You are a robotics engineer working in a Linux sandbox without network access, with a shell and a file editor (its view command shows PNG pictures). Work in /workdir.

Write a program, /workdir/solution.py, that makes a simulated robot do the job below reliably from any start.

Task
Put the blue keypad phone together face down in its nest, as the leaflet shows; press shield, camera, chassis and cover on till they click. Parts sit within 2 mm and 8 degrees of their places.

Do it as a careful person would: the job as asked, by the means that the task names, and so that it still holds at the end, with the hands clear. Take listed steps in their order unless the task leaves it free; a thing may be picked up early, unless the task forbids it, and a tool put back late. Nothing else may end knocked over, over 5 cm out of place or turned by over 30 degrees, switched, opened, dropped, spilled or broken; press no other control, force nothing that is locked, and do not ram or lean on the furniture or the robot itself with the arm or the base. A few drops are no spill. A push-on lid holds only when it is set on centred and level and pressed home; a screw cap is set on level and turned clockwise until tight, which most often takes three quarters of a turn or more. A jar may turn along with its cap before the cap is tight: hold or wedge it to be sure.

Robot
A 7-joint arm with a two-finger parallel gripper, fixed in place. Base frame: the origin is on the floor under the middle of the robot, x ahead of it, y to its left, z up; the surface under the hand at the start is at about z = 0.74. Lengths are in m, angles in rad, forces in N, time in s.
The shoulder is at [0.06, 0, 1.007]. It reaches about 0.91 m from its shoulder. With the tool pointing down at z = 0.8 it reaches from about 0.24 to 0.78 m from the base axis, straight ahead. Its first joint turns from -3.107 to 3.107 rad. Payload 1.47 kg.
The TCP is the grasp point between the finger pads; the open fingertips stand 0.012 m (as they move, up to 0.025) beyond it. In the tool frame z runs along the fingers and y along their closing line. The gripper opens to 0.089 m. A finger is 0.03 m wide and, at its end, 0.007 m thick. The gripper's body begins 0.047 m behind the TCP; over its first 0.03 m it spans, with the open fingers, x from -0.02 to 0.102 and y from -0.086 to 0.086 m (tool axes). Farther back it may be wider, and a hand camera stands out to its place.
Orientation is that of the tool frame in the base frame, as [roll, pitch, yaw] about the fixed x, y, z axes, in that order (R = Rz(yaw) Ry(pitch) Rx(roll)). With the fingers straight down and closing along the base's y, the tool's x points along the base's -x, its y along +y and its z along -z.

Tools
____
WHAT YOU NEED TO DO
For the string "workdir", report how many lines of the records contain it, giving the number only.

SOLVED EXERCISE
2